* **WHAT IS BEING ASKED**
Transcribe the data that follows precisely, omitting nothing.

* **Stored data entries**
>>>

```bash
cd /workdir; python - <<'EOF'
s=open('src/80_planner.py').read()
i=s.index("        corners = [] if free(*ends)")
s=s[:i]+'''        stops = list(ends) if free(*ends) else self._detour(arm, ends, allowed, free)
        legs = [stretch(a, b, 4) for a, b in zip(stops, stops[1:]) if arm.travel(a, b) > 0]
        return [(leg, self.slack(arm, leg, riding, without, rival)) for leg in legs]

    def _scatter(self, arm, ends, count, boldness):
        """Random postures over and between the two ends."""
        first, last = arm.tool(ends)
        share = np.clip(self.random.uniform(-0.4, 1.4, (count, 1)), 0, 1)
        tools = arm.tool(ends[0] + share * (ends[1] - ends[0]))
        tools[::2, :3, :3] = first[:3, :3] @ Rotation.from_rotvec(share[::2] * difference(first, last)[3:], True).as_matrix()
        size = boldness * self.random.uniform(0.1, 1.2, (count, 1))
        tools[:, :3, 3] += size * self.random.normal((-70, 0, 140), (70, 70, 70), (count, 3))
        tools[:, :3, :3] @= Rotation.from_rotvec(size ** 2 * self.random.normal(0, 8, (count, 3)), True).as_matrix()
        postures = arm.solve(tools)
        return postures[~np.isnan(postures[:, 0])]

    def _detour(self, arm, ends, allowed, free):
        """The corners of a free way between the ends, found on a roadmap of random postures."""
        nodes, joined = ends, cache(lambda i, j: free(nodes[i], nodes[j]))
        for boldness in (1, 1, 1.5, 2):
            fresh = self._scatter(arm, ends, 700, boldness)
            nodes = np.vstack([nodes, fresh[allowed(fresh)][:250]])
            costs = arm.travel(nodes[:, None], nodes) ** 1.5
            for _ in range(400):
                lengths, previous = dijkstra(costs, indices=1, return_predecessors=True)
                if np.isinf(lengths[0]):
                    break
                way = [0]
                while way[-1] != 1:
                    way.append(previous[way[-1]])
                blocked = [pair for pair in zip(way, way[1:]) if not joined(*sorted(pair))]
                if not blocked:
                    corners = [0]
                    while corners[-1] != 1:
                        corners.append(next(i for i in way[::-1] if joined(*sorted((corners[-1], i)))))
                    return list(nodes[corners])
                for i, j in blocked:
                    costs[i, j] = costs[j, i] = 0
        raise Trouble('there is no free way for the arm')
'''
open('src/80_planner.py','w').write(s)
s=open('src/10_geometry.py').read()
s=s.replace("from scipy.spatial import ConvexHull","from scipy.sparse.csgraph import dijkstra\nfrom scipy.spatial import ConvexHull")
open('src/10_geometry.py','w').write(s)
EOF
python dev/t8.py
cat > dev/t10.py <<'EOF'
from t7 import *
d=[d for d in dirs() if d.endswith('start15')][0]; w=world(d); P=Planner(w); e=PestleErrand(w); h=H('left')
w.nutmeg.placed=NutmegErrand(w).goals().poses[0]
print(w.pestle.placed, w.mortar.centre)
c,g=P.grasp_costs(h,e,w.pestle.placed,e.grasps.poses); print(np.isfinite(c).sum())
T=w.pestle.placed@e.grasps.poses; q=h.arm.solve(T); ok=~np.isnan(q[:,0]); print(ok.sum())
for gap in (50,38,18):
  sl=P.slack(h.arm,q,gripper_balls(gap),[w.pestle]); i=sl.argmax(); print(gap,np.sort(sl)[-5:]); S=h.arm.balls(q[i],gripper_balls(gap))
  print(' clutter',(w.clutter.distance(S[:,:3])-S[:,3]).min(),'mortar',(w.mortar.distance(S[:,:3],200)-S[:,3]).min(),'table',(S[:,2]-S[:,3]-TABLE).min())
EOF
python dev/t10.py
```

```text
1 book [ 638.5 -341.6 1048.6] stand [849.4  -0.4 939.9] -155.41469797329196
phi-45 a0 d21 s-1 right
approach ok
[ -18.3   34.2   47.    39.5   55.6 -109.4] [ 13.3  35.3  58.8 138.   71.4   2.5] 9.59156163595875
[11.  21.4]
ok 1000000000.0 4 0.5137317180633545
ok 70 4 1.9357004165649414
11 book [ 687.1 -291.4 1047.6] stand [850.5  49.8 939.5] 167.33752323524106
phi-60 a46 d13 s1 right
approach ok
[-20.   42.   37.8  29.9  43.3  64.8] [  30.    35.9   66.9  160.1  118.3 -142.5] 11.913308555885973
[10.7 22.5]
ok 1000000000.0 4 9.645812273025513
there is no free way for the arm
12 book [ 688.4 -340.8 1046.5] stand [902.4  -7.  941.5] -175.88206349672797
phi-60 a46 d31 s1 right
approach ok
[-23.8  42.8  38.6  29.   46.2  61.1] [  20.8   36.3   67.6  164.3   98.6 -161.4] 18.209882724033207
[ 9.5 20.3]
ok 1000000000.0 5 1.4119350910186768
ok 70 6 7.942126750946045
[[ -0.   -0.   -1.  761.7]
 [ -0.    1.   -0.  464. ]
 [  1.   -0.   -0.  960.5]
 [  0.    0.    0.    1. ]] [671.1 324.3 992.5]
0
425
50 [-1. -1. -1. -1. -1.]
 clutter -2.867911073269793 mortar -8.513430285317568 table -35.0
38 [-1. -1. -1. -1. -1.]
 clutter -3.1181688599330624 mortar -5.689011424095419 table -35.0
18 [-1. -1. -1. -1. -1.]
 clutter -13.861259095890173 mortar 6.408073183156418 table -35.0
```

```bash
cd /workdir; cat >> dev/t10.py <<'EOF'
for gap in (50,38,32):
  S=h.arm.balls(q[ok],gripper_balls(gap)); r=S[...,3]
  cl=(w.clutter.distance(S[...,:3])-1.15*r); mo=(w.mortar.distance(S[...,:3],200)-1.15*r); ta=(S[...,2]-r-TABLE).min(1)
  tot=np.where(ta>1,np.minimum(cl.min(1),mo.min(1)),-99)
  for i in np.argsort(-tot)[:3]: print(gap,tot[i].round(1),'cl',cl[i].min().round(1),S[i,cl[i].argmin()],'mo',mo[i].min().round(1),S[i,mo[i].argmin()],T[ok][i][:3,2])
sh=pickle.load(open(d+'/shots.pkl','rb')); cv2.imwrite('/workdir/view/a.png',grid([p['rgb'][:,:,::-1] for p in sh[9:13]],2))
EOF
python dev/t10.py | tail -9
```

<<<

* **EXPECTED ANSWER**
```bash
cd /workdir; python - <<'EOF'
s=open('src/80_planner.py').read()
i=s.index("        corners = [] if free(*ends)")
s=s[:i]+'''        stops = list(ends) if free(*ends) else self._detour(arm, ends, allowed, free)
        legs = [stretch(a, b, 4) for a, b in zip(stops, stops[1:]) if arm.travel(a, b) > 0]
        return [(leg, self.slack(arm, leg, riding, without, rival)) for leg in legs]

    def _scatter(self, arm, ends, count, boldness):
        """Random postures over and between the two ends."""
        first, last = arm.tool(ends)
        share = np.clip(self.random.uniform(-0.4, 1.4, (count, 1)), 0, 1)
        tools = arm.tool(ends[0] + share * (ends[1] - ends[0]))
        tools[::2, :3, :3] = first[:3, :3] @ Rotation.from_rotvec(share[::2] * difference(first, last)[3:], True).as_matrix()
        size = boldness * self.random.uniform(0.1, 1.2, (count, 1))
        tools[:, :3, 3] += size * self.random.normal((-70, 0, 140), (70, 70, 70), (count, 3))
        tools[:, :3, :3] @= Rotation.from_rotvec(size ** 2 * self.random.normal(0, 8, (count, 3)), True).as_matrix()
        postures = arm.solve(tools)
        return postures[~np.isnan(postures[:, 0])]

    def _detour(self, arm, ends, allowed, free):
        """The corners of a free way between the ends, found on a roadmap of random postures."""
        nodes, joined = ends, cache(lambda i, j: free(nodes[i], nodes[j]))
        for boldness in (1, 1, 1.5, 2):
            fresh = self._scatter(arm, ends, 700, boldness)
            nodes = np.vstack([nodes, fresh[allowed(fresh)][:250]])
            costs = arm.travel(nodes[:, None], nodes) ** 1.5
            for _ in range(400):
                lengths, previous = dijkstra(costs, indices=1, return_predecessors=True)
                if np.isinf(lengths[0]):
                    break
                way = [0]
                while way[-1] != 1:
                    way.append(previous[way[-1]])
                blocked = [pair for pair in zip(way, way[1:]) if not joined(*sorted(pair))]
                if not blocked:
                    corners = [0]
                    while corners[-1] != 1:
                        corners.append(next(i for i in way[::-1] if joined(*sorted((corners[-1], i)))))
                    return list(nodes[corners])
                for i, j in blocked:
                    costs[i, j] = costs[j, i] = 0
        raise Trouble('there is no free way for the arm')
'''
open('src/80_planner.py','w').write(s)
s=open('src/10_geometry.py').read()
s=s.replace("from scipy.spatial import ConvexHull","from scipy.sparse.csgraph import dijkstra\nfrom scipy.spatial import ConvexHull")
open('src/10_geometry.py','w').write(s)
EOF
python dev/t8.py
cat > dev/t10.py <<'EOF'
from t7 import *
d=[d for d in dirs() if d.endswith('start15')][0]; w=world(d); P=Planner(w); e=PestleErrand(w); h=H('left')
w.nutmeg.placed=NutmegErrand(w).goals().poses[0]
print(w.pestle.placed, w.mortar.centre)
c,g=P.grasp_costs(h,e,w.pestle.placed,e.grasps.poses); print(np.isfinite(c).sum())
T=w.pestle.placed@e.grasps.poses; q=h.arm.solve(T); ok=~np.isnan(q[:,0]); print(ok.sum())
for gap in (50,38,18):
  sl=P.slack(h.arm,q,gripper_balls(gap),[w.pestle]); i=sl.argmax(); print(gap,np.sort(sl)[-5:]); S=h.arm.balls(q[i],gripper_balls(gap))
  print(' clutter',(w.clutter.distance(S[:,:3])-S[:,3]).min(),'mortar',(w.mortar.distance(S[:,:3],200)-S[:,3]).min(),'table',(S[:,2]-S[:,3]-TABLE).min())
EOF
python dev/t10.py
```

```text
1 book [ 638.5 -341.6 1048.6] stand [849.4  -0.4 939.9] -155.41469797329196
phi-45 a0 d21 s-1 right
approach ok
[ -18.3   34.2   47.    39.5   55.6 -109.4] [ 13.3  35.3  58.8 138.   71.4   2.5] 9.59156163595875
[11.  21.4]
ok 1000000000.0 4 0.5137317180633545
ok 70 4 1.9357004165649414
11 book [ 687.1 -291.4 1047.6] stand [850.5  49.8 939.5] 167.33752323524106
phi-60 a46 d13 s1 right
approach ok
[-20.   42.   37.8  29.9  43.3  64.8] [  30.    35.9   66.9  160.1  118.3 -142.5] 11.913308555885973
[10.7 22.5]
ok 1000000000.0 4 9.645812273025513
there is no free way for the arm
12 book [ 688.4 -340.8 1046.5] stand [902.4  -7.  941.5] -175.88206349672797
phi-60 a46 d31 s1 right
approach ok
[-23.8  42.8  38.6  29.   46.2  61.1] [  20.8   36.3   67.6  164.3   98.6 -161.4] 18.209882724033207
[ 9.5 20.3]
ok 1000000000.0 5 1.4119350910186768
ok 70 6 7.942126750946045
[[ -0.   -0.   -1.  761.7]
 [ -0.    1.   -0.  464. ]
 [  1.   -0.   -0.  960.5]
 [  0.    0.    0.    1. ]] [671.1 324.3 992.5]
0
425
50 [-1. -1. -1. -1. -1.]
 clutter -2.867911073269793 mortar -8.513430285317568 table -35.0
38 [-1. -1. -1. -1. -1.]
 clutter -3.1181688599330624 mortar -5.689011424095419 table -35.0
18 [-1. -1. -1. -1. -1.]
 clutter -13.861259095890173 mortar 6.408073183156418 table -35.0
```

```bash
cd /workdir; cat >> dev/t10.py <<'EOF'
for gap in (50,38,32):
  S=h.arm.balls(q[ok],gripper_balls(gap)); r=S[...,3]
  cl=(w.clutter.distance(S[...,:3])-1.15*r); mo=(w.mortar.distance(S[...,:3],200)-1.15*r); ta=(S[...,2]-r-TABLE).min(1)
  tot=np.where(ta>1,np.minimum(cl.min(1),mo.min(1)),-99)
  for i in np.argsort(-tot)[:3]: print(gap,tot[i].round(1),'cl',cl[i].min().round(1),S[i,cl[i].argmin()],'mo',mo[i].min().round(1),S[i,mo[i].argmin()],T[ok][i][:3,2])
sh=pickle.load(open(d+'/shots.pkl','rb')); cv2.imwrite('/workdir/view/a.png',grid([p['rgb'][:,:,::-1] for p in sh[9:13]],2))
EOF
python dev/t10.py | tail -9
```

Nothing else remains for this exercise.